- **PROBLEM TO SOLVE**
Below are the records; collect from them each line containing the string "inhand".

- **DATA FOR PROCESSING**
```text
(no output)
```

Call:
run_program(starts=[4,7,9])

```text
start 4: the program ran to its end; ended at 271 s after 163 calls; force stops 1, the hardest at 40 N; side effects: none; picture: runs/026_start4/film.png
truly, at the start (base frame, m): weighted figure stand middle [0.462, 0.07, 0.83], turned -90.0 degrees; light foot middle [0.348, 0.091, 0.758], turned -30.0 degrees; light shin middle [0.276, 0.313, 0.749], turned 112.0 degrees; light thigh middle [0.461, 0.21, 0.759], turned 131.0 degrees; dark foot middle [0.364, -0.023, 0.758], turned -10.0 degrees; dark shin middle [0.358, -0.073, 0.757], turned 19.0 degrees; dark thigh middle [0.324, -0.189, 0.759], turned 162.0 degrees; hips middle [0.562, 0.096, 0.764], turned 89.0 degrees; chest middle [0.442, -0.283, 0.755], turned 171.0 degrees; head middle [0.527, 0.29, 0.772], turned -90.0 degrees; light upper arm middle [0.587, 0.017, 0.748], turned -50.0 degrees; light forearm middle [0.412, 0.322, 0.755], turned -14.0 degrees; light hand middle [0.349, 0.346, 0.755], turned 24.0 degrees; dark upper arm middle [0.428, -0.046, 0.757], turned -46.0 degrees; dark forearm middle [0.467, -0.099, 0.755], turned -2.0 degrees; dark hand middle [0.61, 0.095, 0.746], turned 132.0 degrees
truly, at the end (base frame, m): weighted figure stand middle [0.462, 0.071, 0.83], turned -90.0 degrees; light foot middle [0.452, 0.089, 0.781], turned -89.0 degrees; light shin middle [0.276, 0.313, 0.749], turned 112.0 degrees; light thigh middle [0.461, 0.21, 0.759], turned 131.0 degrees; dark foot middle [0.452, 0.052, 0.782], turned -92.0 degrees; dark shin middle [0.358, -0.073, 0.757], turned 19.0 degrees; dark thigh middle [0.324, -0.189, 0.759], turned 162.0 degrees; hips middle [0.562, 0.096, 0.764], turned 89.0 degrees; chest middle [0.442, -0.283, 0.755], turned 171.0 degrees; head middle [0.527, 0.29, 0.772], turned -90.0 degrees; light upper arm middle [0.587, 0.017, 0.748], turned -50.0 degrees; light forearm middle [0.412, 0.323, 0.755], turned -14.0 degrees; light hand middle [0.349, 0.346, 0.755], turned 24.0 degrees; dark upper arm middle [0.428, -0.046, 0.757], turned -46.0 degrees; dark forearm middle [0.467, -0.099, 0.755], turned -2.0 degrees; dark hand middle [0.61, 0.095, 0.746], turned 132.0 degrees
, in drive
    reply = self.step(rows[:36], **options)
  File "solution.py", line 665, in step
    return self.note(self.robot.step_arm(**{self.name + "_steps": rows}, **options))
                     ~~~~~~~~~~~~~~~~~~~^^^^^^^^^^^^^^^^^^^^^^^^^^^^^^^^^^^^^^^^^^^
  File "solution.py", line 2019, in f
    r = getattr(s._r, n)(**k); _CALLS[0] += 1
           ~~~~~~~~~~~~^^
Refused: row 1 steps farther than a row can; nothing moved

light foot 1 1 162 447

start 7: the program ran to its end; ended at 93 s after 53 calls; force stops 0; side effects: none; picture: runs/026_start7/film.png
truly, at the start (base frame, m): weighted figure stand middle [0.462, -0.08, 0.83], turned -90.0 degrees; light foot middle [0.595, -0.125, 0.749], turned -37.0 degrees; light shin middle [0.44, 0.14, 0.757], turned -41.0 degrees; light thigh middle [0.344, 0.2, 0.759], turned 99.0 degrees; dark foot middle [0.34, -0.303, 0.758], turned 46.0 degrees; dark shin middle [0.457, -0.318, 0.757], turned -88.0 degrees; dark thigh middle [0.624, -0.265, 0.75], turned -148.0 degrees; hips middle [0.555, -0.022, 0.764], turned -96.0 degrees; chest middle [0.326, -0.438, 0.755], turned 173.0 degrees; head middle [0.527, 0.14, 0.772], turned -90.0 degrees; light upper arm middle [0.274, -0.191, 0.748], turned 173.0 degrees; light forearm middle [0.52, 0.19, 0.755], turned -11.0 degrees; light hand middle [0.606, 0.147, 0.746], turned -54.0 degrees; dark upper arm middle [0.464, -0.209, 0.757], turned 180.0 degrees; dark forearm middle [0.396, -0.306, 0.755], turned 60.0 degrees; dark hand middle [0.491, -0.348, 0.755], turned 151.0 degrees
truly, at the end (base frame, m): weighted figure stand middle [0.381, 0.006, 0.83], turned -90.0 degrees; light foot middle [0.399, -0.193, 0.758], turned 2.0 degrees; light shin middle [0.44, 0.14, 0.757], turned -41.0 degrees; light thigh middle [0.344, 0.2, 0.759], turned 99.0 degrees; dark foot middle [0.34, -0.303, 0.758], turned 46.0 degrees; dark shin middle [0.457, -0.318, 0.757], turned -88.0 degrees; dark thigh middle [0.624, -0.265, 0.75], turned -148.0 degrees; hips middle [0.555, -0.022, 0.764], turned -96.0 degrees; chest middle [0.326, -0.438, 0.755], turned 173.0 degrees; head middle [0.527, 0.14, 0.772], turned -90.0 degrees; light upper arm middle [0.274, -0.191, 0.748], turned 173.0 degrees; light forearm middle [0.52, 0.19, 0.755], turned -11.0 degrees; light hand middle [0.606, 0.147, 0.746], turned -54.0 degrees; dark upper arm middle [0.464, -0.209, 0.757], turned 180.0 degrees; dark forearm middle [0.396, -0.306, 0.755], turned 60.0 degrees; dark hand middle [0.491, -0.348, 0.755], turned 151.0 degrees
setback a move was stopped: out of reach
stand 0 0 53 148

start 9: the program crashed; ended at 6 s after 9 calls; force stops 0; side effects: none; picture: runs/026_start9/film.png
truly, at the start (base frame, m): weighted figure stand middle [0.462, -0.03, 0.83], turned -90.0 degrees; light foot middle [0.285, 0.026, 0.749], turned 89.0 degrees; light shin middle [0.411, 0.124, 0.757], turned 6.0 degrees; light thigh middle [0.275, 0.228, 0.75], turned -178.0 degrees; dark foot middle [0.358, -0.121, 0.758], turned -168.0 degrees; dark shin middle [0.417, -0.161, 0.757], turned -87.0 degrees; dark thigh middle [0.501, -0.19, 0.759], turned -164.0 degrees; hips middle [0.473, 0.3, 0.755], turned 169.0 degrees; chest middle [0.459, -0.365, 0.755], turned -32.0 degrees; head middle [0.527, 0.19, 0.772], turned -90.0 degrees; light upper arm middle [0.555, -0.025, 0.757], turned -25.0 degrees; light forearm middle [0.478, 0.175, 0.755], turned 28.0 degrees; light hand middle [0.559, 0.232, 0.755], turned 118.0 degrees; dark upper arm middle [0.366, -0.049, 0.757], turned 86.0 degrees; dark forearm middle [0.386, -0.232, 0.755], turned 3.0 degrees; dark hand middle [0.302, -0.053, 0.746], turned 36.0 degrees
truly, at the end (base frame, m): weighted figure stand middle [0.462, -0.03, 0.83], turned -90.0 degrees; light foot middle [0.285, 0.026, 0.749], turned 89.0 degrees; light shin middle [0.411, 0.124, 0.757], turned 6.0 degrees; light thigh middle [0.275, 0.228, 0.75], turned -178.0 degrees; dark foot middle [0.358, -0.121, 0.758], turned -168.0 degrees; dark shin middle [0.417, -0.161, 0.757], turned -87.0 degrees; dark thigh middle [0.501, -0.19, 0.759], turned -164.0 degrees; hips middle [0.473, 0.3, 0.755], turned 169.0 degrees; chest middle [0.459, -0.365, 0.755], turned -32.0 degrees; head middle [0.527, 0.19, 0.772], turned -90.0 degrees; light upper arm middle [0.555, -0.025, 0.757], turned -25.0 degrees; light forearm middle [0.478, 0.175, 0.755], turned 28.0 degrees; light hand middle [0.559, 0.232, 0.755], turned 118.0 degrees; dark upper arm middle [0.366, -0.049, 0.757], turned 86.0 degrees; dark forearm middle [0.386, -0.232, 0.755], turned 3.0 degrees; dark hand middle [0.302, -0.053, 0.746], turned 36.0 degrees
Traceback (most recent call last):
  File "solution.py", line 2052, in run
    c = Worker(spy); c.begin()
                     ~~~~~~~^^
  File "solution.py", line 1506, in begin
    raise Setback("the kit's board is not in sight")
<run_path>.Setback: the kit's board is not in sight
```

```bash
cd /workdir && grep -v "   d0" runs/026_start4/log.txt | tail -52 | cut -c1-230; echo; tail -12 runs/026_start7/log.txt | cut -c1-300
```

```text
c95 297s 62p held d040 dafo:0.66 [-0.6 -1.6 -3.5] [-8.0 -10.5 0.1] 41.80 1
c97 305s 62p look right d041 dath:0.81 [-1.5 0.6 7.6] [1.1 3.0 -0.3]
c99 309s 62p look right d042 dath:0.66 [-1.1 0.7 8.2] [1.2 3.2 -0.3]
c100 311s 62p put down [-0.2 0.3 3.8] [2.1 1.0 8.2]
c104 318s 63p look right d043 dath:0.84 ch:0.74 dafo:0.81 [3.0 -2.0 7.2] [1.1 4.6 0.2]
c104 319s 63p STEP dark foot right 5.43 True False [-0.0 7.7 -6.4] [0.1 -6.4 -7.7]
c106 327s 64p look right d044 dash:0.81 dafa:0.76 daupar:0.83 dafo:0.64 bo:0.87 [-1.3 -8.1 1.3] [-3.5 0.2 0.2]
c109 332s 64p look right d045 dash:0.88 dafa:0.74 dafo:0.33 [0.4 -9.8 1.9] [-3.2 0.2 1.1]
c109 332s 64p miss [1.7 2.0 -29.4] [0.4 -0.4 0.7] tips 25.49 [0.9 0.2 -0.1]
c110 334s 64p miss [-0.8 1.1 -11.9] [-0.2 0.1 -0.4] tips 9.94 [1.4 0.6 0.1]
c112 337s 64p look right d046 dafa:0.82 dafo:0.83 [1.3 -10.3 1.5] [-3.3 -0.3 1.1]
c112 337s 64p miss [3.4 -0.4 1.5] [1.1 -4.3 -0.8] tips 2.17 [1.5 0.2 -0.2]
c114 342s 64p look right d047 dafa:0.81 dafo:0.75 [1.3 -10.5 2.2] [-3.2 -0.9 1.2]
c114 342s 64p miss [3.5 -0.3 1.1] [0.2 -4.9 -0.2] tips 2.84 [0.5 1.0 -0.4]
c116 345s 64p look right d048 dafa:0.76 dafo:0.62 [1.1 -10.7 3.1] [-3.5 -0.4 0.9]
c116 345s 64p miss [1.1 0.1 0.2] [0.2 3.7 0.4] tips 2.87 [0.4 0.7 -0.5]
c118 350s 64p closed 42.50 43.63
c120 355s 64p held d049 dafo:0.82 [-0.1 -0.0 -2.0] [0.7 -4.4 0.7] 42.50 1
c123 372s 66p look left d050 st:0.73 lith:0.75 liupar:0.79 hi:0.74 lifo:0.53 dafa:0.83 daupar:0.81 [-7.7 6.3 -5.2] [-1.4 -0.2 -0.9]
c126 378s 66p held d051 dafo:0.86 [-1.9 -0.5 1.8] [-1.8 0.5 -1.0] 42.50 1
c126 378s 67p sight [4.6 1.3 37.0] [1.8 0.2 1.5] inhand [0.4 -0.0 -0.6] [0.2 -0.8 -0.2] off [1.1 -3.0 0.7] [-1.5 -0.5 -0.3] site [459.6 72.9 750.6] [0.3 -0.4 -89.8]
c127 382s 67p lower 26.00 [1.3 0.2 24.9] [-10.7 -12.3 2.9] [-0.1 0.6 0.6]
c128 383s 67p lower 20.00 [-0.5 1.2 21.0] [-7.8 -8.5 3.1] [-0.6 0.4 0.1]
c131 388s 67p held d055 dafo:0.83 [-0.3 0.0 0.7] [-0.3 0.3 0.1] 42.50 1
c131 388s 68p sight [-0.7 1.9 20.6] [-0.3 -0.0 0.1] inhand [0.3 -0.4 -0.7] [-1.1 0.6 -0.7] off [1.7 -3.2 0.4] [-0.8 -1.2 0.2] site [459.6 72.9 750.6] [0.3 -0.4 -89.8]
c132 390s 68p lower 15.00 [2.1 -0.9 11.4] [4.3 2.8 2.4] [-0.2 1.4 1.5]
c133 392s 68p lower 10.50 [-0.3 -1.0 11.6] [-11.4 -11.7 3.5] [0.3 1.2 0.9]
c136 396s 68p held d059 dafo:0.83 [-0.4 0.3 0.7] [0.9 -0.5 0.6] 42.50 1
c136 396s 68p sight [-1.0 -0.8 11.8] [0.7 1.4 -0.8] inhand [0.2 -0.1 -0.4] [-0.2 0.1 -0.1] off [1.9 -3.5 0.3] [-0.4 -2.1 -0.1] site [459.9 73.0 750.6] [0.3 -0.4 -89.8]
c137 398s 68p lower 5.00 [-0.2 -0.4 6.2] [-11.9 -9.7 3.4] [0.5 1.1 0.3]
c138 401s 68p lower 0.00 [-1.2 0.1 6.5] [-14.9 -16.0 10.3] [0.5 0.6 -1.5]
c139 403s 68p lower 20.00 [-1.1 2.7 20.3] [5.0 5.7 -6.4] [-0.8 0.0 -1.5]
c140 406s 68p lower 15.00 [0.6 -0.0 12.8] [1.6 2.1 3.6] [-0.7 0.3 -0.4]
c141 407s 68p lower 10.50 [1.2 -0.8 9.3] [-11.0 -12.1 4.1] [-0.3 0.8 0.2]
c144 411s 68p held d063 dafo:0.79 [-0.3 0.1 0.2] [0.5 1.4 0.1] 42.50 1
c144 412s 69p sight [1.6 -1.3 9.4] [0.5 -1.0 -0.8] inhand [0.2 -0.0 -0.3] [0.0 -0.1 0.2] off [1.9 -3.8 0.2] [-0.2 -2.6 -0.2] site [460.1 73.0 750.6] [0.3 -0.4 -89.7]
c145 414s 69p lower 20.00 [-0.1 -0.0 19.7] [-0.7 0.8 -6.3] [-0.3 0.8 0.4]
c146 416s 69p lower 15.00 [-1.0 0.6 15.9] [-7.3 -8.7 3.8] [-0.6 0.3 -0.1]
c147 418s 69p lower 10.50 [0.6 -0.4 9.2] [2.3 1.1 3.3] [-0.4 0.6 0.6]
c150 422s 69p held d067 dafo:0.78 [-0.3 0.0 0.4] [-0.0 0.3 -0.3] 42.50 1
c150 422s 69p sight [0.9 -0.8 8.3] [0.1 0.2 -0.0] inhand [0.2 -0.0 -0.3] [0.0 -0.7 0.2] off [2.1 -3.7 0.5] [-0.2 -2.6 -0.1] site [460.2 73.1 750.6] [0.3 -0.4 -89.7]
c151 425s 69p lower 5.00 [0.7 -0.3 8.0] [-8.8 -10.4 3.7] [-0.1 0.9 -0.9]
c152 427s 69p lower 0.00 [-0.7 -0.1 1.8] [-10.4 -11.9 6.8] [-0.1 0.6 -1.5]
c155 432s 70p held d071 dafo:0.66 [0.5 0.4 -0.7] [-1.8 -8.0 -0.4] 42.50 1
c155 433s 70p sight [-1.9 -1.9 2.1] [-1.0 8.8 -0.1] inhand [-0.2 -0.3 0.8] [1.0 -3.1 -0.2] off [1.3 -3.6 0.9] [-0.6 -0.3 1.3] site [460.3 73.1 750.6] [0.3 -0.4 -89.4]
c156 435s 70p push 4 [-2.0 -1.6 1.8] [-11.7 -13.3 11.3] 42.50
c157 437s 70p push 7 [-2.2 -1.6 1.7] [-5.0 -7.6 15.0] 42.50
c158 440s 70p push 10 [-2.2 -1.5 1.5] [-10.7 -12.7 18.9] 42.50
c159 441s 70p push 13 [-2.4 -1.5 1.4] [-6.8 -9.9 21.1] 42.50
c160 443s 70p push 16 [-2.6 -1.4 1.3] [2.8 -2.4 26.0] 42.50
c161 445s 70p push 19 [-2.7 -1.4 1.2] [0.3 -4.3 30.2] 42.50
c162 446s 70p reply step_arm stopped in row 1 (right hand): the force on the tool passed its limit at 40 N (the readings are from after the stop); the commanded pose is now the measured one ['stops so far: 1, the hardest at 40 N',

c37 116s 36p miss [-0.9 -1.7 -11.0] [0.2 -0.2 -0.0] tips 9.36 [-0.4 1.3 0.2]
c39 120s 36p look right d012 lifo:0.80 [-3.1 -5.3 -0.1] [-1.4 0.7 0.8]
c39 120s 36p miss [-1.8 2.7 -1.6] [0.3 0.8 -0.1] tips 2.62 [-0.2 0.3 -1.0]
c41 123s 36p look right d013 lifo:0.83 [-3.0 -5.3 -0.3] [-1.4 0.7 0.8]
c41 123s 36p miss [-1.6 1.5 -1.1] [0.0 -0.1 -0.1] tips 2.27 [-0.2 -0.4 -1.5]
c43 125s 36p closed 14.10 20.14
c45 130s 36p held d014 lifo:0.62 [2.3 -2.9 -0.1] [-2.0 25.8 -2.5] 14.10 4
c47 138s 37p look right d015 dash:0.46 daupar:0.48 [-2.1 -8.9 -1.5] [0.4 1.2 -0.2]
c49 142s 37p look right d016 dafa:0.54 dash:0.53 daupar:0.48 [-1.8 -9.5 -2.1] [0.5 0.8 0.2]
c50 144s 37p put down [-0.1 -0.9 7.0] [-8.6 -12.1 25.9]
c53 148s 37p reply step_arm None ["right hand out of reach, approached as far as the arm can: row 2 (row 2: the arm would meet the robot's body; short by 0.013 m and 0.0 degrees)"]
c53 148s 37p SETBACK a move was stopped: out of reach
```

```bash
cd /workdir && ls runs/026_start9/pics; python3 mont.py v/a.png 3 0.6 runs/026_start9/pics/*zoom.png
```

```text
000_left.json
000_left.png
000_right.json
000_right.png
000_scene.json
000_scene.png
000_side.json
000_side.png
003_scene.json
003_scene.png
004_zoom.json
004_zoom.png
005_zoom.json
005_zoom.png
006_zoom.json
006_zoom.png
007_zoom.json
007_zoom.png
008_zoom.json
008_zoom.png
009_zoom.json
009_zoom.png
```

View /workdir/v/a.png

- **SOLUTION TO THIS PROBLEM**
c126 378s 67p sight [4.6 1.3 37.0] [1.8 0.2 1.5] inhand [0.4 -0.0 -0.6] [0.2 -0.8 -0.2] off [1.1 -3.0 0.7] [-1.5 -0.5 -0.3] site [459.6 72.9 750.6] [0.3 -0.4 -89.8]
c131 388s 68p sight [-0.7 1.9 20.6] [-0.3 -0.0 0.1] inhand [0.3 -0.4 -0.7] [-1.1 0.6 -0.7] off [1.7 -3.2 0.4] [-0.8 -1.2 0.2] site [459.6 72.9 750.6] [0.3 -0.4 -89.8]
c136 396s 68p sight [-1.0 -0.8 11.8] [0.7 1.4 -0.8] inhand [0.2 -0.1 -0.4] [-0.2 0.1 -0.1] off [1.9 -3.5 0.3] [-0.4 -2.1 -0.1] site [459.9 73.0 750.6] [0.3 -0.4 -89.8]
c144 412s 69p sight [1.6 -1.3 9.4] [0.5 -1.0 -0.8] inhand [0.2 -0.0 -0.3] [0.0 -0.1 0.2] off [1.9 -3.8 0.2] [-0.2 -2.6 -0.2] site [460.1 73.0 750.6] [0.3 -0.4 -89.7]
c150 422s 69p sight [0.9 -0.8 8.3] [0.1 0.2 -0.0] inhand [0.2 -0.0 -0.3] [0.0 -0.7 0.2] off [2.1 -3.7 0.5] [-0.2 -2.6 -0.1] site [460.2 73.1 750.6] [0.3 -0.4 -89.7]
c155 433s 70p sight [-1.9 -1.9 2.1] [-1.0 8.8 -0.1] inhand [-0.2 -0.3 0.8] [1.0 -3.1 -0.2] off [1.3 -3.6 0.9] [-0.6 -0.3 1.3] site [460.3 73.1 750.6] [0.3 -0.4 -89.4]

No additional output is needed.